The English term “schematic capture” describes this step quite precisely: the circuit is not simply drawn, but entered in a form that the CAD system can process further. Altium’s documentation describes the schematic stage as “capturing your design idea as a schematic” and treats component placement, connectivity, multi-sheet structures and reuse as part of this design-capture process [15].
A component in a modern schematic consists not only of a graphical symbol. It has pins, electrical properties, a reference designator, value, footprint, manufacturer data, ordering information and often additional parameters. Altium’s documentation states this explicitly: when a component is placed in a schematic, its schematic symbol is linked to other models, such as a PCB footprint and simulation model, and equipped with a list of parameters [15]. Similarly, KiCad’s documentation describes the association of schematic symbols with PCB footprints as a normal step before laying out the printed circuit board [16].

A wire is not merely a drawn line, but belongs to an electrical net. This net can be named, checked, carried across several schematic pages and later used in the PCB layout. Autodesk’s EAGLE documentation explains this in practical terms: schematic symbols are connected by nets, and intersecting nets require junctions when they are intended to share an electrical connection [17].
From the schematic, a netlist or comparable connectivity data is generated or maintained. It describes which pins are electrically connected to each other. OrCAD documentation describes the netlist as the means by which the schematic design, components and connections are communicated to PCB layout [18]. KiCad documentation similarly states that its Schematic Editor can export netlist files listing all electrical connections, although modern integrated workflows may also communicate directly between schematic and PCB editors [16]. For the human reader, the schematic remains the readable representation; for the machine, this connectivity data is the decisive structure. The schematic thus becomes an interface between human understanding and machine processing.

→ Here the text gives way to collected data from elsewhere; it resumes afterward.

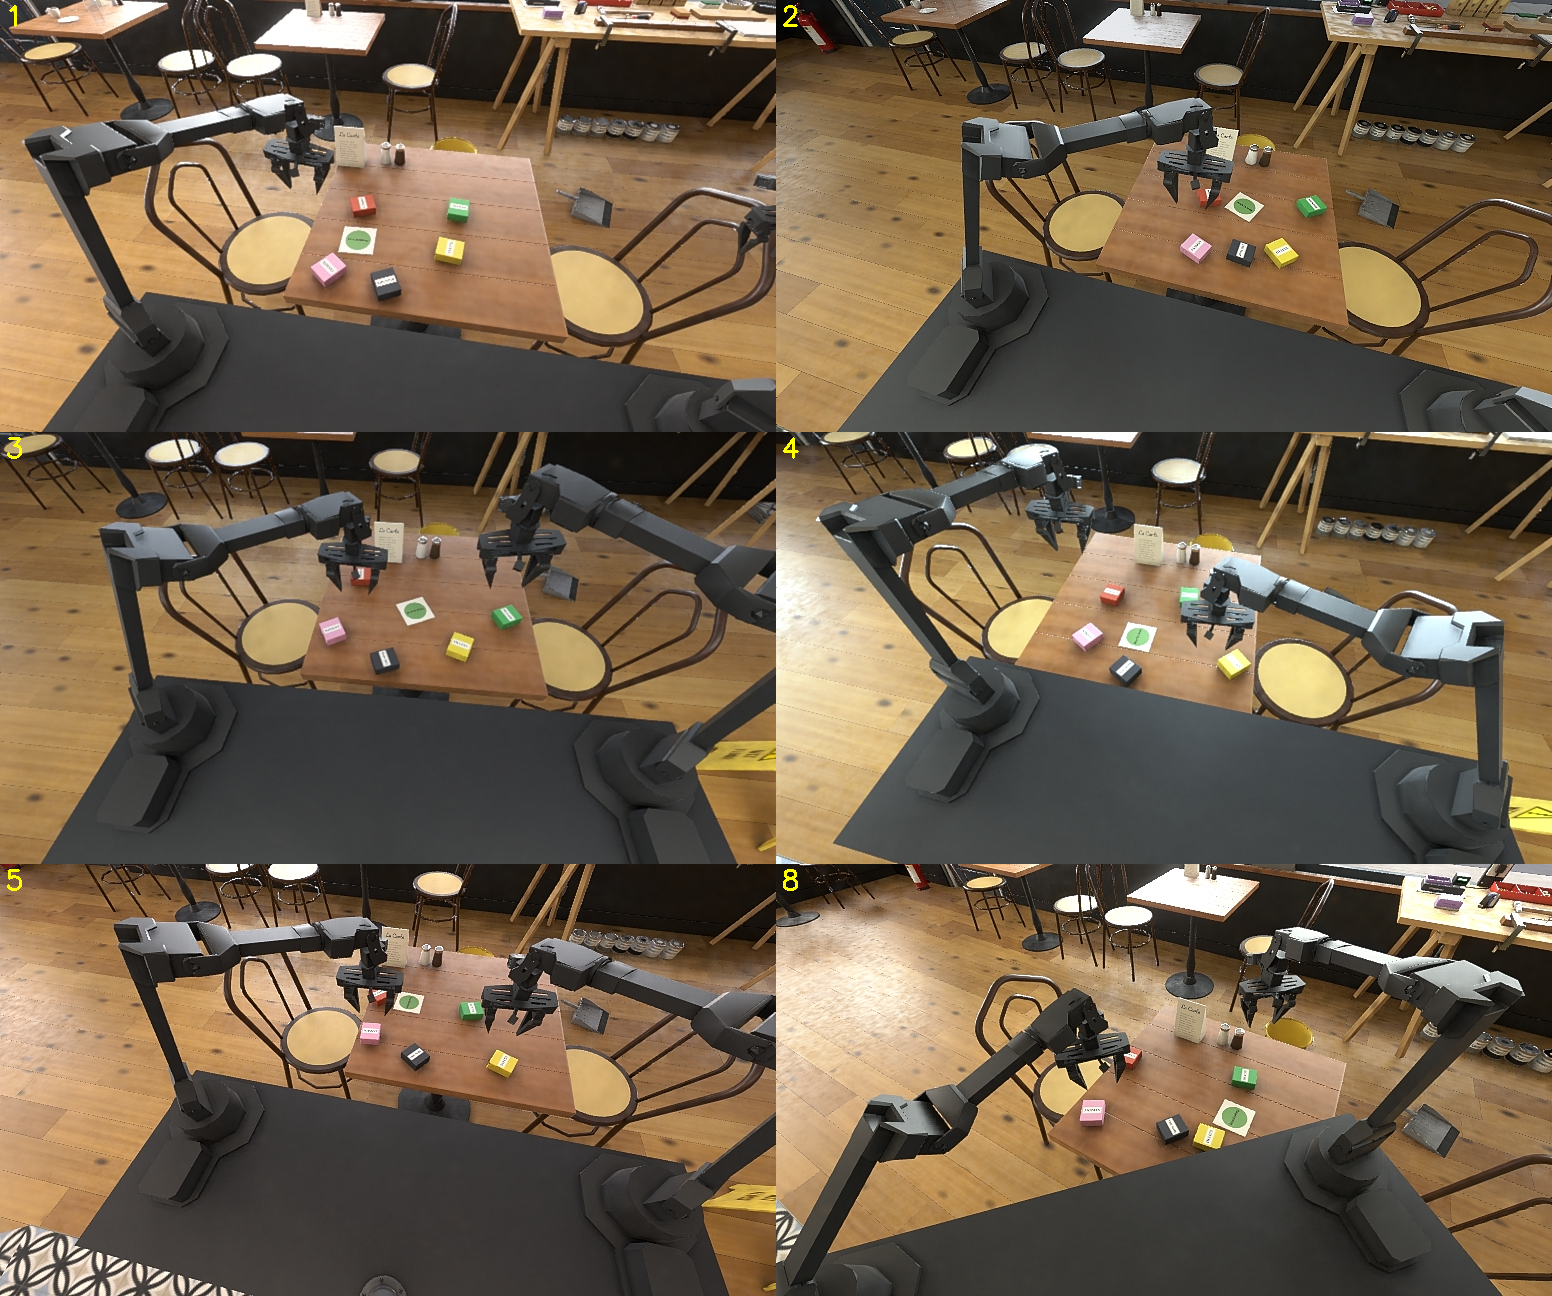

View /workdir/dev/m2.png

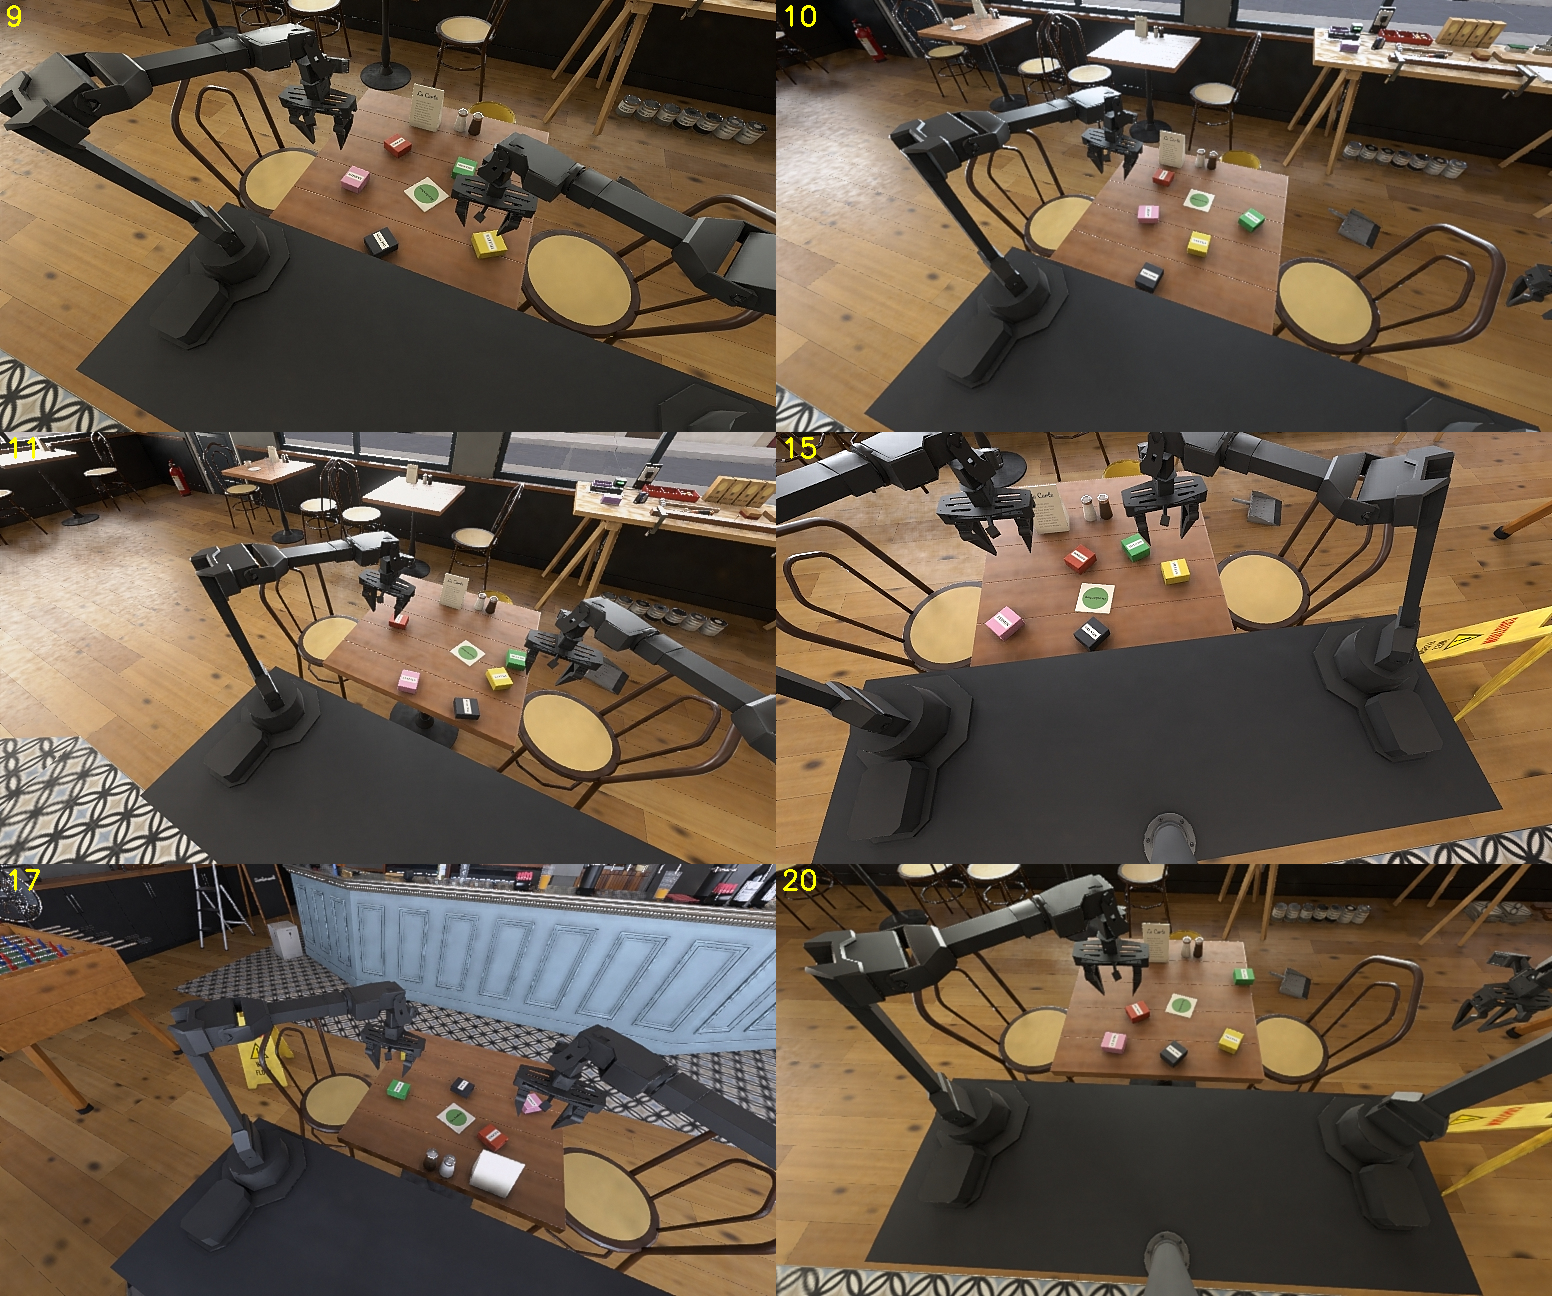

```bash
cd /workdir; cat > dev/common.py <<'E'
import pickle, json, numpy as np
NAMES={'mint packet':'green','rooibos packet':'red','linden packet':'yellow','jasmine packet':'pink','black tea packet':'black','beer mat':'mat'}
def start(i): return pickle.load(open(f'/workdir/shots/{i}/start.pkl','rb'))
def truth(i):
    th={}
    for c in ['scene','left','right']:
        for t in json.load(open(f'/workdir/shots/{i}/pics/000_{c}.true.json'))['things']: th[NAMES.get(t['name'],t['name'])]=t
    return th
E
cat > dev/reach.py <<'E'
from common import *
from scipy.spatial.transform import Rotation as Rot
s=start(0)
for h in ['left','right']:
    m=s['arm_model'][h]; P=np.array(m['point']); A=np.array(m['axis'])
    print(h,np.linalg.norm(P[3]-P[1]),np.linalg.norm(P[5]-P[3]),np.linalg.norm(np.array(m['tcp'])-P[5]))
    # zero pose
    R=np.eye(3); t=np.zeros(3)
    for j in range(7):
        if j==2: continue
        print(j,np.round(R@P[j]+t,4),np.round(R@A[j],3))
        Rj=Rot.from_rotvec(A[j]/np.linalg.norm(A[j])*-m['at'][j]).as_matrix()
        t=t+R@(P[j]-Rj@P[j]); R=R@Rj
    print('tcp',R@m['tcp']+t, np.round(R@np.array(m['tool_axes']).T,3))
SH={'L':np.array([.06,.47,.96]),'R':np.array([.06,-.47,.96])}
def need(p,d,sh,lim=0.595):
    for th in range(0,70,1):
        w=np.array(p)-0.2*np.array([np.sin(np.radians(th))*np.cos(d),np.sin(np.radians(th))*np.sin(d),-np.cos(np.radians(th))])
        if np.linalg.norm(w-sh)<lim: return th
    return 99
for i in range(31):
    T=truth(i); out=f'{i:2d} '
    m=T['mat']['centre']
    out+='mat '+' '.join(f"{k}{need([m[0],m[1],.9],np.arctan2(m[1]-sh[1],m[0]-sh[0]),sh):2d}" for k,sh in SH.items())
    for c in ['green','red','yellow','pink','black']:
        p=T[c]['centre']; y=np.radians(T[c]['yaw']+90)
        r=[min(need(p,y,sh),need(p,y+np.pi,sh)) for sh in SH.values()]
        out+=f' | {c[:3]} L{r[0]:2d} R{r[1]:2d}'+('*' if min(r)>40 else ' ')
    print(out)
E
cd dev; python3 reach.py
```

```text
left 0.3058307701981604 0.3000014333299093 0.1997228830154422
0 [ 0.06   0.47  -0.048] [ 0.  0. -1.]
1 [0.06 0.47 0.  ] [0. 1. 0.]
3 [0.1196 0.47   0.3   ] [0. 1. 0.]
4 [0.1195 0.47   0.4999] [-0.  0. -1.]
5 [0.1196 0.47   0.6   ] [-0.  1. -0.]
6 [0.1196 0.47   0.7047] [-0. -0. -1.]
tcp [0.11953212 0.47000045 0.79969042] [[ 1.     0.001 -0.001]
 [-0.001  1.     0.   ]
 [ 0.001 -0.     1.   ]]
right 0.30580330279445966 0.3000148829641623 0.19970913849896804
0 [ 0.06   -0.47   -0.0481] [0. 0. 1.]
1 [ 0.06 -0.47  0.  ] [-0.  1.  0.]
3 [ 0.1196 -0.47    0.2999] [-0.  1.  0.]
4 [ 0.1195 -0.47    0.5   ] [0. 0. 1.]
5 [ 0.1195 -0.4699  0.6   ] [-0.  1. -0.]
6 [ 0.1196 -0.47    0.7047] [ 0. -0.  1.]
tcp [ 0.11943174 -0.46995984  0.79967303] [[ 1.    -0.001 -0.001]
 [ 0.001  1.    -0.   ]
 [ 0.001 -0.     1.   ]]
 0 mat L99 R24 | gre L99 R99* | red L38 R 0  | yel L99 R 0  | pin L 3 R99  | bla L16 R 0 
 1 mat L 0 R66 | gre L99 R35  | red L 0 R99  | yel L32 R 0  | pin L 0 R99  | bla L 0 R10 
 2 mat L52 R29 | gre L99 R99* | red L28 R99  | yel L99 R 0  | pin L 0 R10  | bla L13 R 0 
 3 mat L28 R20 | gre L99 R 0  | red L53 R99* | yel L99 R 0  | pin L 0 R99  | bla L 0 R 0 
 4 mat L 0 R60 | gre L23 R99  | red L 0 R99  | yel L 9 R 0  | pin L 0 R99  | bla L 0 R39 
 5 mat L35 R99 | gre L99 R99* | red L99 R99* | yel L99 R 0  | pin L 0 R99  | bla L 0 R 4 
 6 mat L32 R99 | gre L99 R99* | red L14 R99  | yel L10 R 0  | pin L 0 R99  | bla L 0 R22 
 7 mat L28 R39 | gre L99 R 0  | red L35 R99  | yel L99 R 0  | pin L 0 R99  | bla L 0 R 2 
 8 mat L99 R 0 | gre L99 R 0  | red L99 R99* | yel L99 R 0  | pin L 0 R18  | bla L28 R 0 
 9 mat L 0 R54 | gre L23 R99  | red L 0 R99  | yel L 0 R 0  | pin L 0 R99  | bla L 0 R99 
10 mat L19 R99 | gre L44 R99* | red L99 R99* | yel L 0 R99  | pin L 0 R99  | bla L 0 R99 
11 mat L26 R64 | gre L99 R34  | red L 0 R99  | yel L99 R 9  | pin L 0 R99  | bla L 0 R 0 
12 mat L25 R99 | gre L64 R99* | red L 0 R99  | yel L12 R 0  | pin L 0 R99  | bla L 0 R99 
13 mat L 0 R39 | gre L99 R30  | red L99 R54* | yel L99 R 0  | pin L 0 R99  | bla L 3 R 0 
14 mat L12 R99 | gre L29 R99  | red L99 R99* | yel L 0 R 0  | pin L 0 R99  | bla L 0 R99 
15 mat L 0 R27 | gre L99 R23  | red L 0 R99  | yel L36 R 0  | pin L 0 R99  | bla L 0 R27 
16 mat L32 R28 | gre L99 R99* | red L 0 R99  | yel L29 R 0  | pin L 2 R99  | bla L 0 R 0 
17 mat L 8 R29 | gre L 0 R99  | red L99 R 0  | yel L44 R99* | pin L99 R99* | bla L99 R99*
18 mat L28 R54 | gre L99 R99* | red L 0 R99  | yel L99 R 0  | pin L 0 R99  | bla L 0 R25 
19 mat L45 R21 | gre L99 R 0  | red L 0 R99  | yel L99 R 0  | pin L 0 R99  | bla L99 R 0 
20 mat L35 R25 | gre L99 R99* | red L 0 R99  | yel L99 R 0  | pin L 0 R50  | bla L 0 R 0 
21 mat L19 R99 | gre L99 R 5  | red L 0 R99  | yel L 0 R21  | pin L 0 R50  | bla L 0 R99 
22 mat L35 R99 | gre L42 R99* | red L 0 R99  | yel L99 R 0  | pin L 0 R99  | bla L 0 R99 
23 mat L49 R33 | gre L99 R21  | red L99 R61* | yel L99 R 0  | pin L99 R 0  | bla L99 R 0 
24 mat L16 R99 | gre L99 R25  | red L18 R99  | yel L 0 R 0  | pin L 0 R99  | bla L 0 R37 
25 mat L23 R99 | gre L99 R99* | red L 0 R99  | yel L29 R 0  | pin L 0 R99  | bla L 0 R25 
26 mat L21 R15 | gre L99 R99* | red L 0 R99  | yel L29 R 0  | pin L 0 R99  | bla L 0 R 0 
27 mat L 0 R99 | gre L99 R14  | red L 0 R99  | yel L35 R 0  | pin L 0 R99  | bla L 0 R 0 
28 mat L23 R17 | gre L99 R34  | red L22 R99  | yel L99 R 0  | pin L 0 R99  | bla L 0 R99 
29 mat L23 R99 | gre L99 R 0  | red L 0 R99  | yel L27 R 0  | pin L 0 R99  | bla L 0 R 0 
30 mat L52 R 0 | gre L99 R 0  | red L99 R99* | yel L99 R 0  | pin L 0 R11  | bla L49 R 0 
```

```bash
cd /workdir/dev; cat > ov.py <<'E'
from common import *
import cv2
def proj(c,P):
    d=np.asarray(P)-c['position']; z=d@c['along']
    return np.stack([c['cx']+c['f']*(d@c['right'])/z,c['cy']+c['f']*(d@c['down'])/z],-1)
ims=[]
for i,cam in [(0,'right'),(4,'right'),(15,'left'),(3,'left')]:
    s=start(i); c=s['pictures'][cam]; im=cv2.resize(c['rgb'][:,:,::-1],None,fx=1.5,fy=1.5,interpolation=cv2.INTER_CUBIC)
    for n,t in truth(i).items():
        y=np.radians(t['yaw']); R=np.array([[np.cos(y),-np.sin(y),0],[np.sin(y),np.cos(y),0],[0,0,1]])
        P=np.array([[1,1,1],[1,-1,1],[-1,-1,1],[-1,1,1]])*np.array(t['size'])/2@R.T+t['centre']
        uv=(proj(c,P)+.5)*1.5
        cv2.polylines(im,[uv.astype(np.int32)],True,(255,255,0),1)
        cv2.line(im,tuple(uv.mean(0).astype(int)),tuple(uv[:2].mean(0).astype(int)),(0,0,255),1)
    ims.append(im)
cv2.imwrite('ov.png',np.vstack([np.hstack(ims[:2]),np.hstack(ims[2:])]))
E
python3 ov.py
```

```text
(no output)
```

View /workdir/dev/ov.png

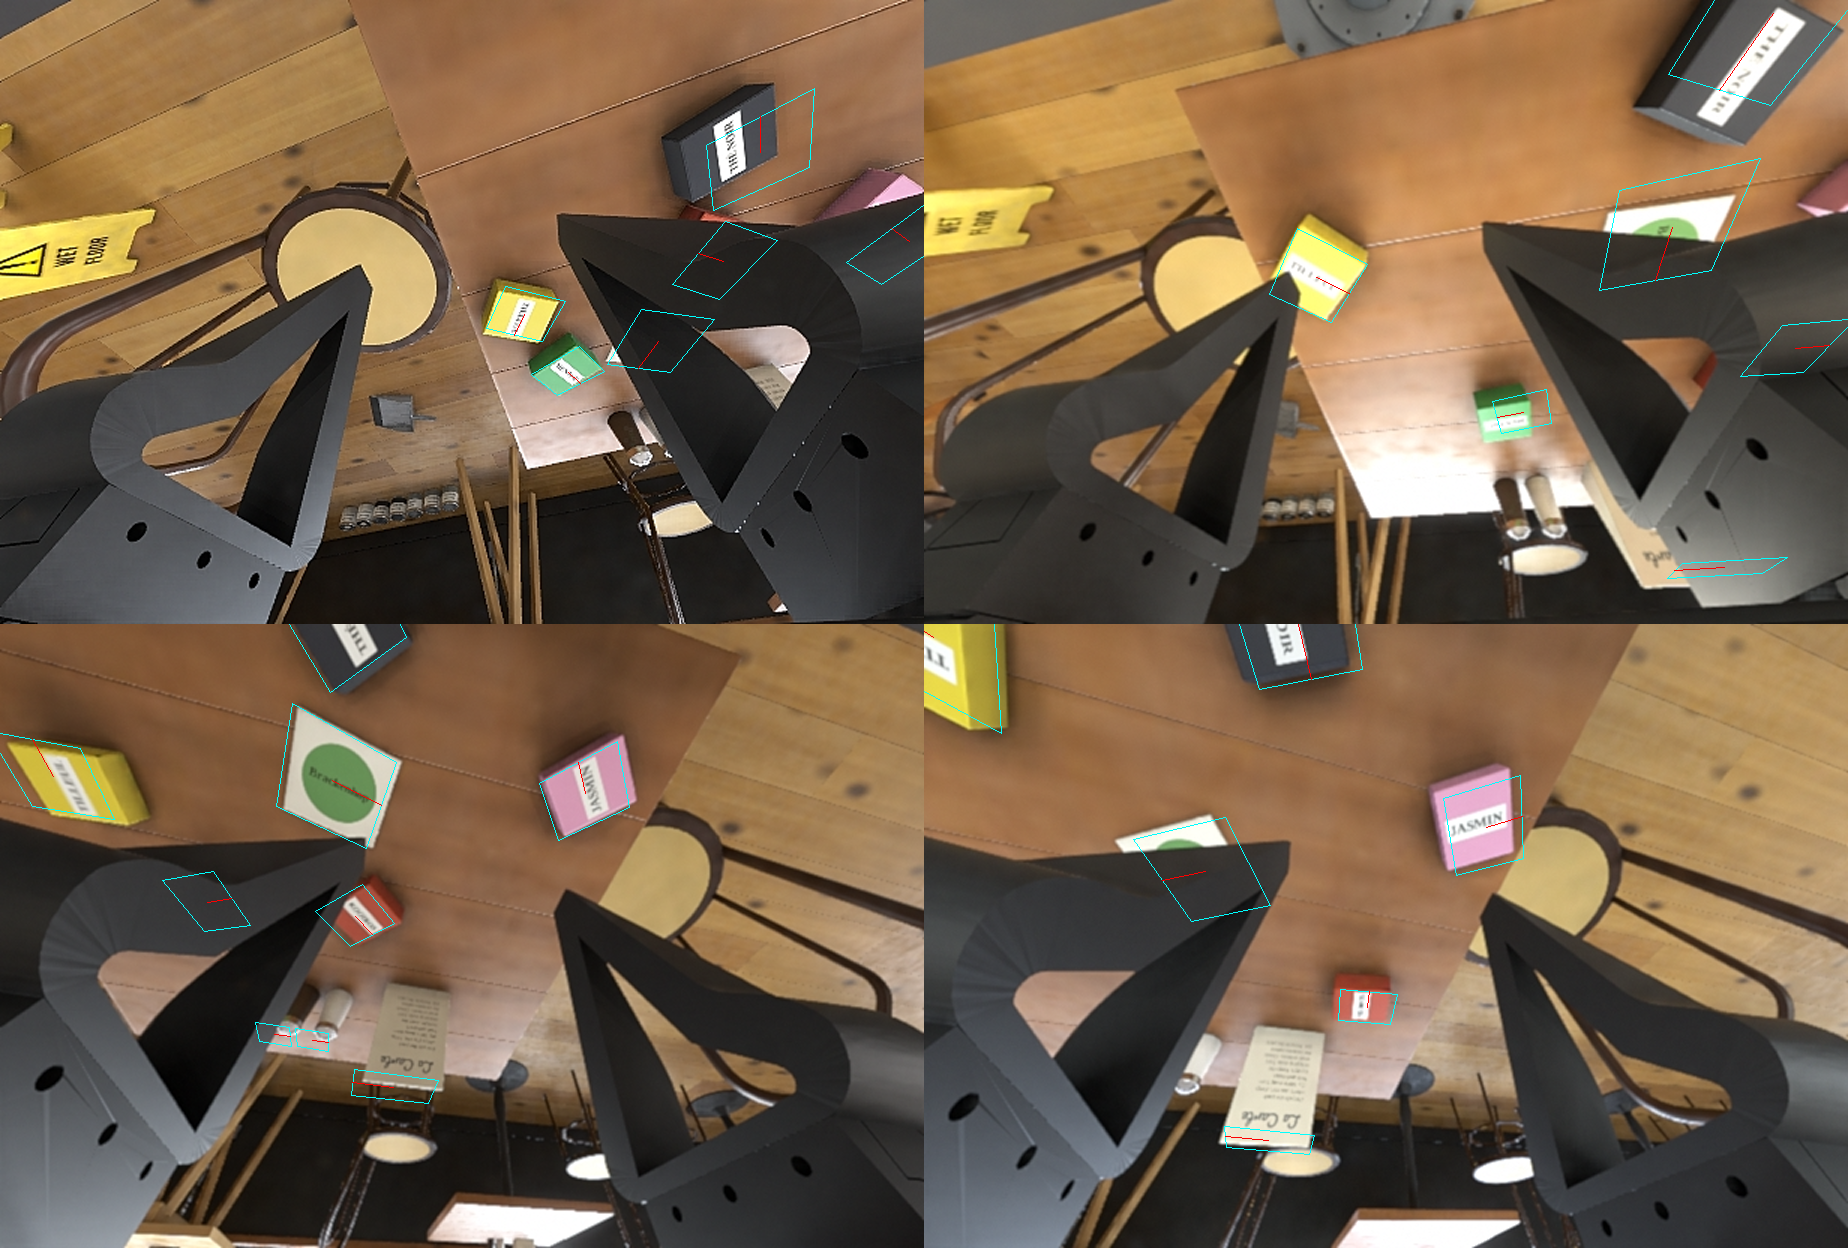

The CAD system can then perform electrical rule checks. In KiCad, the Electrical Rules Checker checks for schematic errors such as unconnected pins, unconnected hierarchical symbols, shorted outputs and other illegal connections [16]. OrCAD X Capture likewise offers schematic design rule checking before PCB layout, including rule setup for electrical, physical and simulation-related checks [19]. Such checks do not replace engineering judgement, but they change the workflow. Many errors that previously became apparent only in the prototype or on the printed circuit board can now be found during design.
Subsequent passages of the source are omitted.